Где правда жизни?
Правда, театральный критик «Фонтанки.ру» Жанна Зарецкая попеняла режиссёру Петру Шерешевскому, что у него в спектакле маловато отсебятины.
Дескать, всё хорошо в этой постановке, но архаичный текст явно мешает актёрам: почему они пользуются вай-фаем не в хостеле, а в гостинице, зачем называть предпринимателей, которые пришли на телевизионное ток-шоу, «купцами»?
Пётр Шерешевский ответил, что ему нравится «наслаивать» современное на классику. И что в его «Ревизоре» купцы вообще-то ещё и «представители малого бизнеса», кто не заметил.
До чего же на нашего Буншу похож!
Приезжих театральных эксперов особенно тронуло, как Евгений Терских сыграл Городничего.
Краснодарский критик Вера Сердечная узнала в этом образе бывшего главу своего края Александра Ткачёва, который вот такой же обаятельный (особенно в последнем видеоролике из самолёта) и тоже всегда хотел добра своей семье.
А гостям из Санкт-Петербурга показалось, что псковский Городничий – ну вылитый врио их губернатора Александр Беглов. Только что без лопаты.
Маловато будет
Что касается псковичей, то им в спектакле Петра Шерешевского не хватило лапши.
Они сказали, что в следующий раз Хлестаков обязательно должен спуститься в зал и развесить свою лапшу на уши хотя бы сидящим в первых шести рядах – то есть, тем, кто за пределами Псковского театра драмы сам эту лапшу рядовым гражданам на уши вешает.
Может, коньячку?
Создателям спектакля «Видимая сторона жизни» даже не пришлось спускаться к псковским зрителям в зал. Всё произошло в театральном буфете и причём по любви.
Главная героиня ломалась всего ничего.
Особенно после того, как театральный критик из «Коммерсанта» Алла Шендерова метнулась к одному из назойливых псковских зрителей и шёпотом уговорила его не строить из себя актёра второго плана.
Этот спектакль начался настолько буднично, что неискушённая псковская публика и не заметила, как из физического мира переместилась в метафизический.
Вначале зрителям дали время, чтобы они запаслись бутербродами с красной рыбой, и, главное, успели накатить.
И пока они чавкали и булькали, растерянно озираясь по сторонам, возле одного из столиков откуда ни возьмись появилась худенькая невзрачная женщина в старомодном кожаном пиджаке и начала сбивчиво читать стихи (то увлекаясь собственным ритмом, то спохватываясь и комкая слова).
Как будто заранее уверенная в обречённости этой затеи.
Когда она в очередной раз запнулась, буфетчик тихо сказал: «Может, коньячку?»
Она затрясла было головой, но потом поскорее дочитала и сдалась: «А вот теперь коньячку».

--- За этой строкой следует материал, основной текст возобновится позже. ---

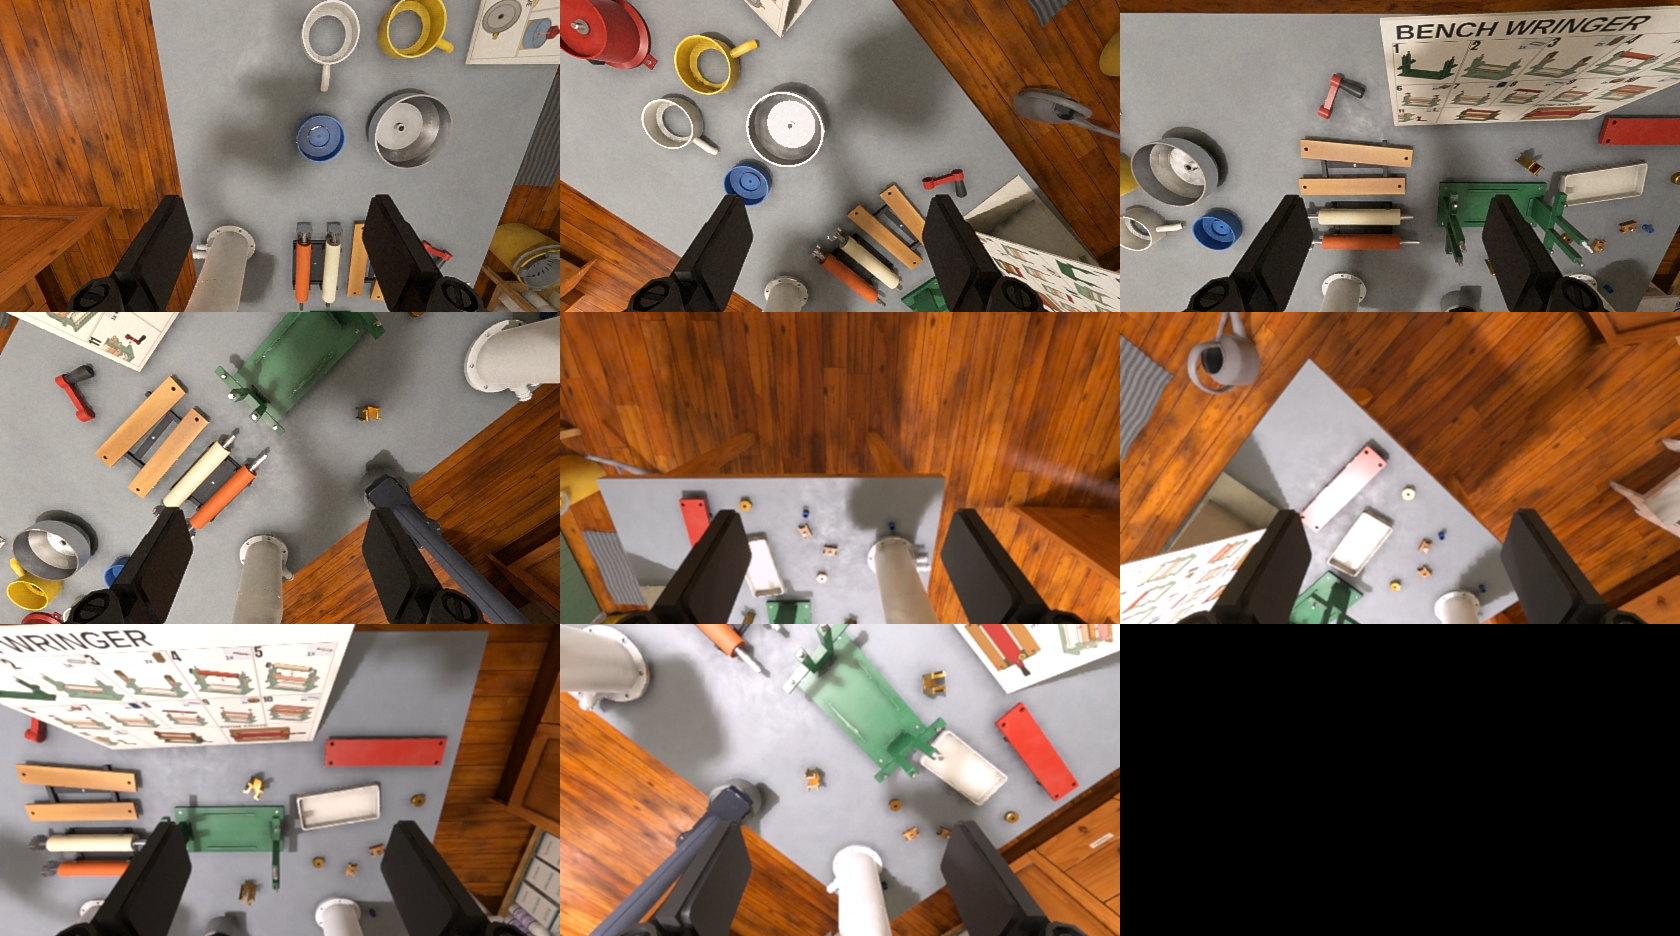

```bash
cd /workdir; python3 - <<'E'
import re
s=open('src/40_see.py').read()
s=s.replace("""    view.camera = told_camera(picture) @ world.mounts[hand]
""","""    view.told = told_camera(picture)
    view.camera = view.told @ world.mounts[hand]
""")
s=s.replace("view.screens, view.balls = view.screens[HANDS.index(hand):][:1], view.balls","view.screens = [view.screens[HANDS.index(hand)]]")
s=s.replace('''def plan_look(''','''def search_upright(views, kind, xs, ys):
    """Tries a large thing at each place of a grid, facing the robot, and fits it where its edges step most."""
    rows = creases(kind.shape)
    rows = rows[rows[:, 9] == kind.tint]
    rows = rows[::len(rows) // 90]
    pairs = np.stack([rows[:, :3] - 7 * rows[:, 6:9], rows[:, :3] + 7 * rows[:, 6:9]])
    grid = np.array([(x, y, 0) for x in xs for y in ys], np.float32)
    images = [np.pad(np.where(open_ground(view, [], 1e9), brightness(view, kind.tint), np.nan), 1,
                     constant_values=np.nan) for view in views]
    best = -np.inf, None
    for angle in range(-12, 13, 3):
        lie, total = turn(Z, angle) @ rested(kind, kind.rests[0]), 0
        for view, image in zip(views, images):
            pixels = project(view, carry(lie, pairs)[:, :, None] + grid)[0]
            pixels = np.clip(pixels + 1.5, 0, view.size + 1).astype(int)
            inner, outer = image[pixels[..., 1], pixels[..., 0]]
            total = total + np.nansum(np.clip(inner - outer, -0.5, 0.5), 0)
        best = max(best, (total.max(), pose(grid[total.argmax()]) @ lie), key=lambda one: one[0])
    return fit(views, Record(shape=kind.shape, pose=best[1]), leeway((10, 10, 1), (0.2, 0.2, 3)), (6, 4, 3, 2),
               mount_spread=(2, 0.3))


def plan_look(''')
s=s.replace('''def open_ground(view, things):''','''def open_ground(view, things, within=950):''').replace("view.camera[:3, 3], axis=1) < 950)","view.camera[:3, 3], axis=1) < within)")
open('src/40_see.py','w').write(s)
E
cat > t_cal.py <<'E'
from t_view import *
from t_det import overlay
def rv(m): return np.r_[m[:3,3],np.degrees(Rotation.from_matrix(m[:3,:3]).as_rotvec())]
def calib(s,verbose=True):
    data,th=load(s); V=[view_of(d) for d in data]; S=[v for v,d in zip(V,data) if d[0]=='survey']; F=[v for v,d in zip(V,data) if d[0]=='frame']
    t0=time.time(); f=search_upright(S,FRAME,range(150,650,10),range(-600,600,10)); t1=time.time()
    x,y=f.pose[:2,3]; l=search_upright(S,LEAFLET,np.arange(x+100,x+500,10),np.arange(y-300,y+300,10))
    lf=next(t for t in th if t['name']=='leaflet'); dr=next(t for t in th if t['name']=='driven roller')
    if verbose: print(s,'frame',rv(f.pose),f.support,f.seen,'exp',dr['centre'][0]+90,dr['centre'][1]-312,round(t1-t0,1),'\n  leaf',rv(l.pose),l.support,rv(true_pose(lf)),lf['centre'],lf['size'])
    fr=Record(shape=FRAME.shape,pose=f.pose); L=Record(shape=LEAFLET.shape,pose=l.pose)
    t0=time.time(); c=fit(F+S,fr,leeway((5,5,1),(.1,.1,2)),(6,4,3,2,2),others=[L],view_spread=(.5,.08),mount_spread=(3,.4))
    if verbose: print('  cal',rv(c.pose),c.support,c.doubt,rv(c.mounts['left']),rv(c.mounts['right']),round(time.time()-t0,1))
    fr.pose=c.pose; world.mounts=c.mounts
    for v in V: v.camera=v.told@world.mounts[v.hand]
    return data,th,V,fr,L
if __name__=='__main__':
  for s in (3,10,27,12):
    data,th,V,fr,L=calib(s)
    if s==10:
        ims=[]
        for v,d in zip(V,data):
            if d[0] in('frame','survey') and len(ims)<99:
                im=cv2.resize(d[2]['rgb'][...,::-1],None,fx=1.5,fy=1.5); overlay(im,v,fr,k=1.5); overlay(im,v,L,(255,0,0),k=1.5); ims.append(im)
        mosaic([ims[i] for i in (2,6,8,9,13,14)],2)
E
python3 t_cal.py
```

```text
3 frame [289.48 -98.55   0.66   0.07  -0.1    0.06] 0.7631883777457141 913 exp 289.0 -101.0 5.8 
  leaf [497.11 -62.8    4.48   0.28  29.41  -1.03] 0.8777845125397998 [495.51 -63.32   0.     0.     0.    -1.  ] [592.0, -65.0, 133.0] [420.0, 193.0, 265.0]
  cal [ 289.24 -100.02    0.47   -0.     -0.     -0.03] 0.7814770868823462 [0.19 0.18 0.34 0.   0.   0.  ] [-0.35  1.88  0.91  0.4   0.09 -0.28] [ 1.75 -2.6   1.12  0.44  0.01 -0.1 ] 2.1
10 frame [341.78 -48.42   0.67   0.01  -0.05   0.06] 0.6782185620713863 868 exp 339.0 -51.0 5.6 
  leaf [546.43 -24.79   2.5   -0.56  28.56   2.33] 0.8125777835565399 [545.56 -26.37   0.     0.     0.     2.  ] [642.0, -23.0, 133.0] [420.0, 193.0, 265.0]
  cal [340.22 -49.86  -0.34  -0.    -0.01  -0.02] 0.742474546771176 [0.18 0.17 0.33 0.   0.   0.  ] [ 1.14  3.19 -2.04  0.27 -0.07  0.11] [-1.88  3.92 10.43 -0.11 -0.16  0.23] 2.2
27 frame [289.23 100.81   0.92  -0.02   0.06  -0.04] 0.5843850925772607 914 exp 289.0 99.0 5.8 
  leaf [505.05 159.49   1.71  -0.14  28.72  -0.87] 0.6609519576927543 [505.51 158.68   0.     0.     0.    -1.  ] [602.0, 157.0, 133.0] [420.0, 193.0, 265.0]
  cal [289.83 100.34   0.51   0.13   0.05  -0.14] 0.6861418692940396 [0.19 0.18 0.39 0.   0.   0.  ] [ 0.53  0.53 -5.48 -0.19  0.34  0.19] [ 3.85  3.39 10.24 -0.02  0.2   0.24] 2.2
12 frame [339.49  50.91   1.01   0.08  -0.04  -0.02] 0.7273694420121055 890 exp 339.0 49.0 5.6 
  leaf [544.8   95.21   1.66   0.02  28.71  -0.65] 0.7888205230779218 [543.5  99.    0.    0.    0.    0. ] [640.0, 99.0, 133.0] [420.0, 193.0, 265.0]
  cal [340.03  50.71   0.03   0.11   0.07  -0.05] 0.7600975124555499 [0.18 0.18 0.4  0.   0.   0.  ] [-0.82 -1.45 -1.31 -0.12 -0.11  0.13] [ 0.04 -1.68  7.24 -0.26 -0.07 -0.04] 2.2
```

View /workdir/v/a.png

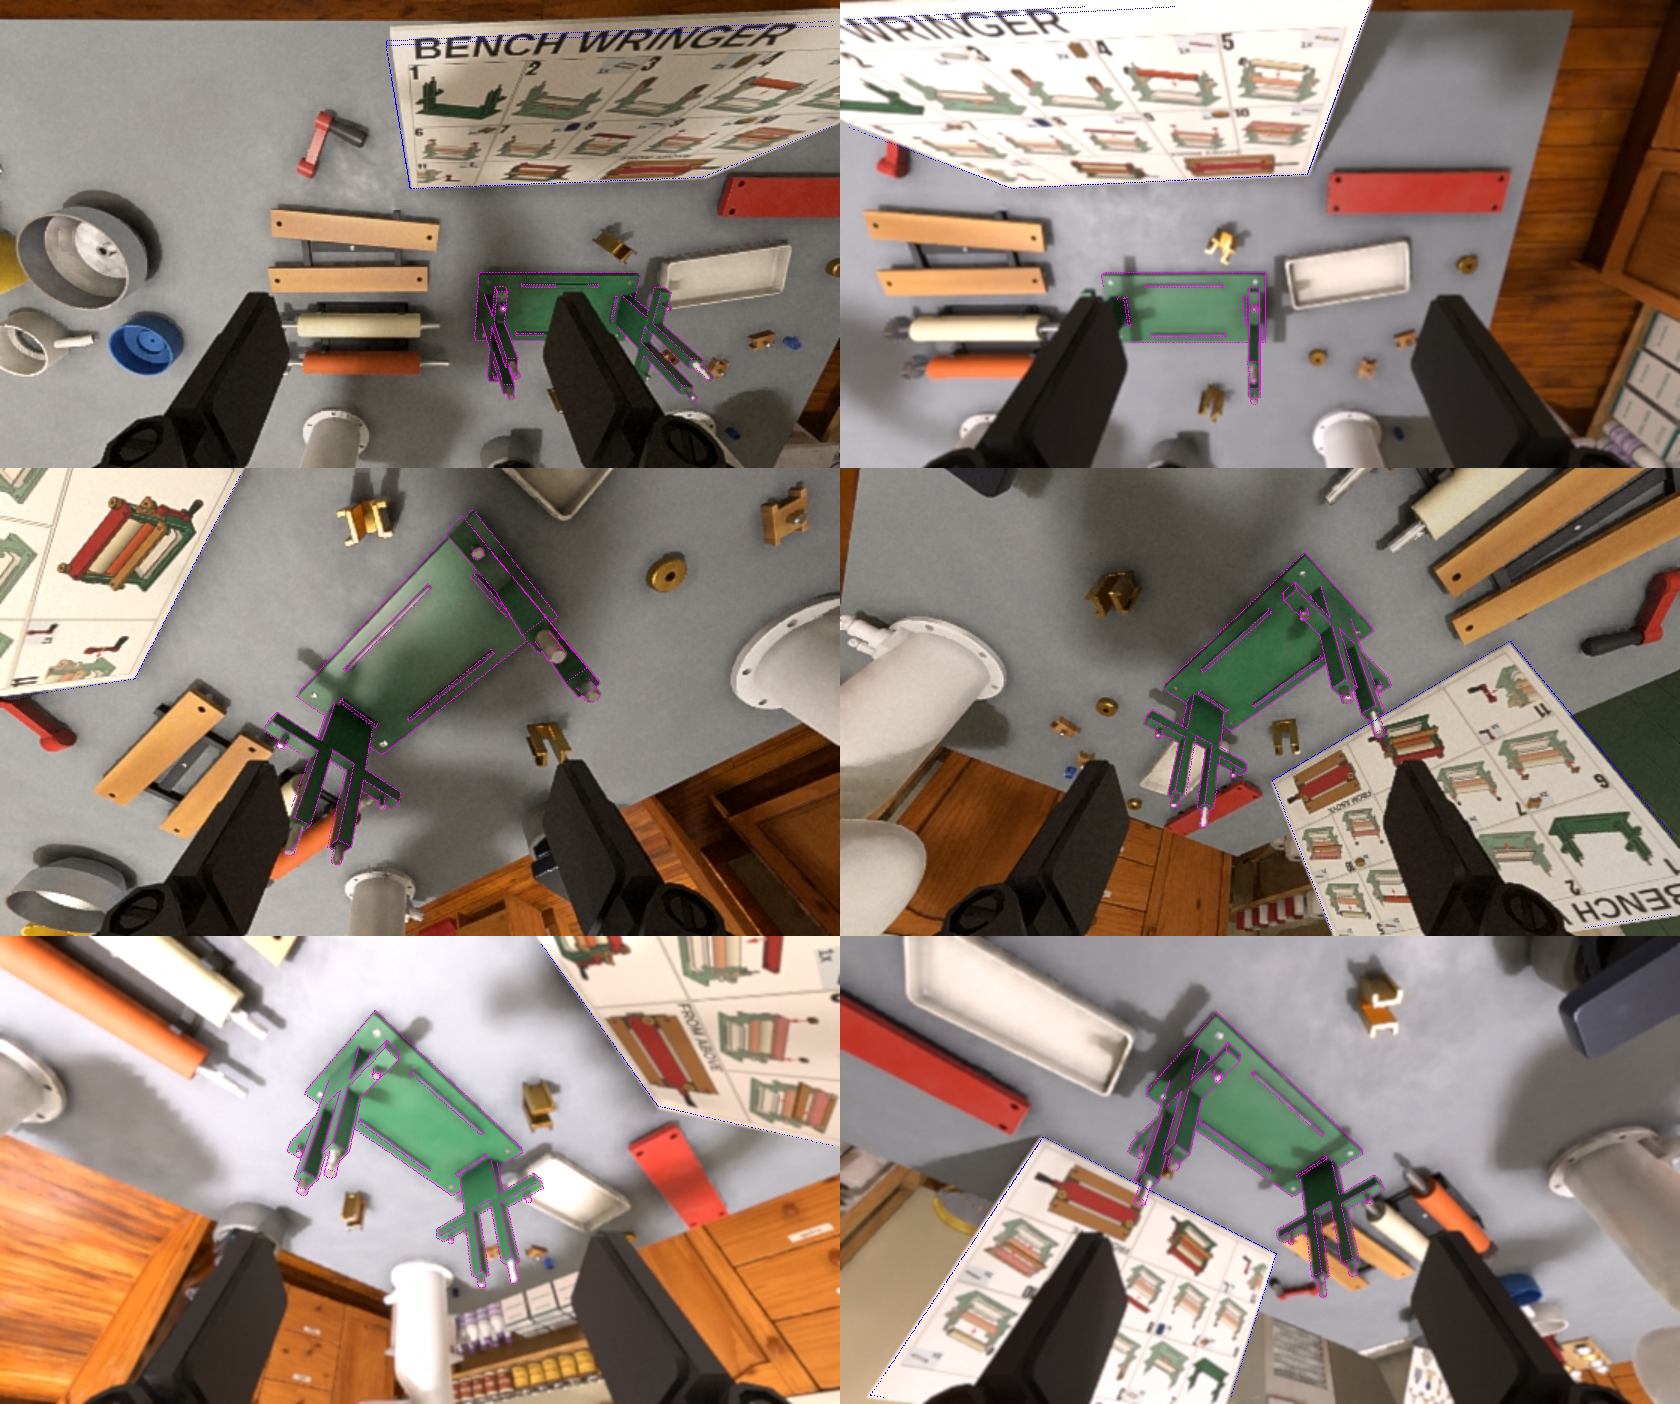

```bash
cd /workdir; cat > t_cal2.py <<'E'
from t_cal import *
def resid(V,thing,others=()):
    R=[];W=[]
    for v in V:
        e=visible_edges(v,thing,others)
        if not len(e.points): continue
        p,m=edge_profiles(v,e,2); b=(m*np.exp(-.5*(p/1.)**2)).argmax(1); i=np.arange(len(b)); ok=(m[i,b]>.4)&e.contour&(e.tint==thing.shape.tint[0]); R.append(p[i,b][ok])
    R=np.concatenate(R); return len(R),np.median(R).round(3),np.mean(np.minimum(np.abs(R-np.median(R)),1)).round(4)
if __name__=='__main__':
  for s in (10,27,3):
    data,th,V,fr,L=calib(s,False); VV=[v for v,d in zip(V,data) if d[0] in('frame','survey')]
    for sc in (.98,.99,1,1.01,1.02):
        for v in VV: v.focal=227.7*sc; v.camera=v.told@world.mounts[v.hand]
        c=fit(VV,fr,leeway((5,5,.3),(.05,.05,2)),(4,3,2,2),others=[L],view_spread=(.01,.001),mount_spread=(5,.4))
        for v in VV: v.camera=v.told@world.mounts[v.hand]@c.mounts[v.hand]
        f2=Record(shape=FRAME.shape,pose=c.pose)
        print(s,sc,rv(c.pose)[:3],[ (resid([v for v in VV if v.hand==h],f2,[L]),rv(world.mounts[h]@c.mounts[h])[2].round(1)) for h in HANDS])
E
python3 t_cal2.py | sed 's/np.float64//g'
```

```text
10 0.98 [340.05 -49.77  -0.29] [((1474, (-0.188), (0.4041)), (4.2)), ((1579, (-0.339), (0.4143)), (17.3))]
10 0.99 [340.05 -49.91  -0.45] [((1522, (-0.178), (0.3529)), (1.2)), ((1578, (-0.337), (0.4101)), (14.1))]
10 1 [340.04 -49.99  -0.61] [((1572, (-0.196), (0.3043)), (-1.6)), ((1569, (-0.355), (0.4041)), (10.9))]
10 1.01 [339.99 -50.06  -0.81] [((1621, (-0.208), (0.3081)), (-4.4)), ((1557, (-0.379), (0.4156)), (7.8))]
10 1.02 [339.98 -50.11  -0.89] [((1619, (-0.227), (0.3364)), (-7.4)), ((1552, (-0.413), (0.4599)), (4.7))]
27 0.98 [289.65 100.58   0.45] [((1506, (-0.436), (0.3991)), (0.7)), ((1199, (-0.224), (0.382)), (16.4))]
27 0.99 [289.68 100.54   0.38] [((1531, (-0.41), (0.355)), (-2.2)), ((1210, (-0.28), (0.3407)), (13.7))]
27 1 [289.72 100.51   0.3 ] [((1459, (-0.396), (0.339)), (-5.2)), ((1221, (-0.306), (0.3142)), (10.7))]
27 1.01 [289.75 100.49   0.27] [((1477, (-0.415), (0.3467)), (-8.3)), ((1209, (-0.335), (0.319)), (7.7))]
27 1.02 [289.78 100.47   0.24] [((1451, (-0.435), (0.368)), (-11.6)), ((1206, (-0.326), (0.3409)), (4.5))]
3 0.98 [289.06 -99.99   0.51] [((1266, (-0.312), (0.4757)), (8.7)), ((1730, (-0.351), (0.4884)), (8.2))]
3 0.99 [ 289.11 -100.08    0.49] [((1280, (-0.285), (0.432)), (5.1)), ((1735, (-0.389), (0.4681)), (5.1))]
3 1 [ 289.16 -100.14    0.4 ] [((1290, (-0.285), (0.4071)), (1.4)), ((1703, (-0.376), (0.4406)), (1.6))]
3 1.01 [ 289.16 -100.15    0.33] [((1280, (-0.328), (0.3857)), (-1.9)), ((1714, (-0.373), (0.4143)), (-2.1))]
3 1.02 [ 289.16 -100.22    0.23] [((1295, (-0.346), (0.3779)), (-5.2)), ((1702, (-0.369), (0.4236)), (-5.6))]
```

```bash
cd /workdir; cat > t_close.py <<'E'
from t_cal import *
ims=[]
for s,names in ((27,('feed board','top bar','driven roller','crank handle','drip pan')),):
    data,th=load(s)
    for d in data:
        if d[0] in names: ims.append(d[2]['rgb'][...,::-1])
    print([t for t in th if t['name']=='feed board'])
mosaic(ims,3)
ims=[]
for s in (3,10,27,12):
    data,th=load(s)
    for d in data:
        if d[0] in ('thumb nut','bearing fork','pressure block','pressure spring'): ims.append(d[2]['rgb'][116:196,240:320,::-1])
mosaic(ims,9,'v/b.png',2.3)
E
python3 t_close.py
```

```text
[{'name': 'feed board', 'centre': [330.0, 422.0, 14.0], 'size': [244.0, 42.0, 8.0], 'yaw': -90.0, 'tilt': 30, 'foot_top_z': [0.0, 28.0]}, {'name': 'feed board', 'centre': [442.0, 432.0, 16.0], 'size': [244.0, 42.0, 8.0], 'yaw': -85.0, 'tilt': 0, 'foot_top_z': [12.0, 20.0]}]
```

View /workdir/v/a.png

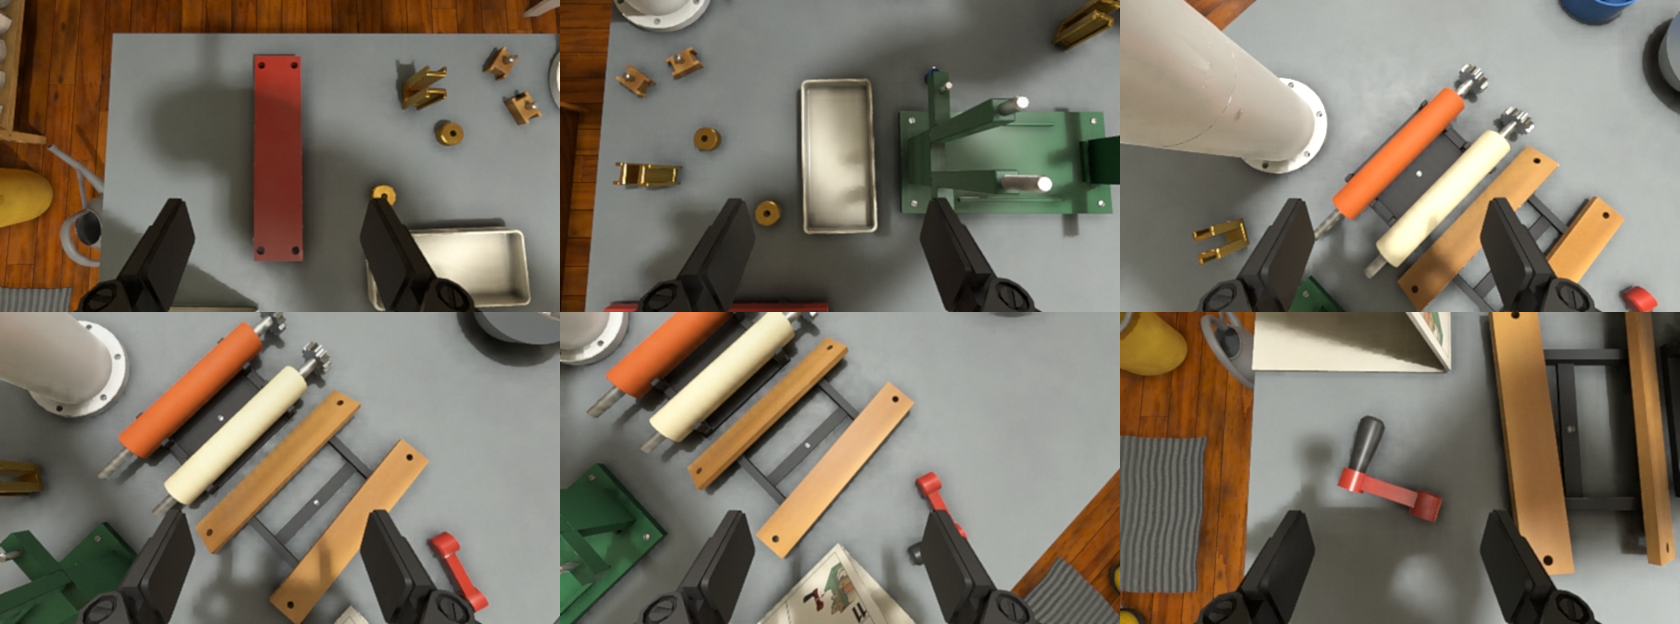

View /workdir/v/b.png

Этот «коньячок» каким-то чудом подействовал на всех и сразу. И так неоднократно.
А когда пришло время расплачиваться, у героини спектакля с буфетчиком родилось ещё одно стихотворение. В прозе.
Даже не верится, что такое бывает наяву.
Короче. Она попыталась не слишком вдохновенно объяснять ему, что забыла деньги в гостинице, он еле слышно вздохнул «начинается» – и достал мобильный телефон…
В конце концов она пообещала, что за неё расплатится дирекция Пушкинского театрального фестиваля.
И-и-и… (в бутылке с коньяком ещё оставалось).
Если что, это был всамделишный буфетчик. Псковский. Зовут Пётр Рябов.
После спектакля все первым делом захотели узнать, как долго с ним репетировали.
Оказалось, что вообще не репетировали.
Вот ведь как бывает. Подливаешь коньяку, подливаешь… хлоп! – номинация на «Золотую маску».
Она не утонула
Я не сомневаюсь, что актриса Яна Савицкая смогла бы извлечь чистый звук и из того зрителя, которого вовремя выключила Алла Шендерова.
А впрочем, я знаю того зрителя. Он теперь всё время переигрывает. Чуть завидит в кулуарах Пушкинского театрального фестиваля кого-нибудь из знакомых – тут же достаёт мобильник и начинает нарочито громко обсуждать с кем-то воображаемым дело Светланы Прокопьевой («Когда бог хочет наказать – он отнимает разум… Обязательно посадят. В лучшем случае оштрафуют - и правильно сделают...»).
Яне Савицкой в роли поэтессы Елены Шварц, если б она это услышала, было бы, наверное, неловко махать при нём своим самурайским мечом, пускай и купленным за копейки на «апрашке».
Потому что иногда лучше вязать. Как те воображаемые бабушки, которых она тщетно пыталась тронуть своей поэзией, вдруг осознав, что они и на публичную казнь пришли бы в очочках и со спицами.
Кстати, в воспоминаниях поэтессы Елены Шварц (они тоже называются «Видимая сторона жизни»), героиня Яны рассказывает, как на экзамене по истории партии сама наговорила лишнего.
Вернее, сказала экзаменатору что думала, из-за чего чуть не вылетела из института. Это как минимум.
К счастью, у её мамы, легендарного завлита БДТ, были связи. И всё закончилось счастливо – всего лишь пересдачей.
20 лет назад этот фрагмент опубликованных в журнале «Звезда» мемуаров Елены Шварц мог лишь позабавить читателя, а теперь я бы остереглась его цитировать.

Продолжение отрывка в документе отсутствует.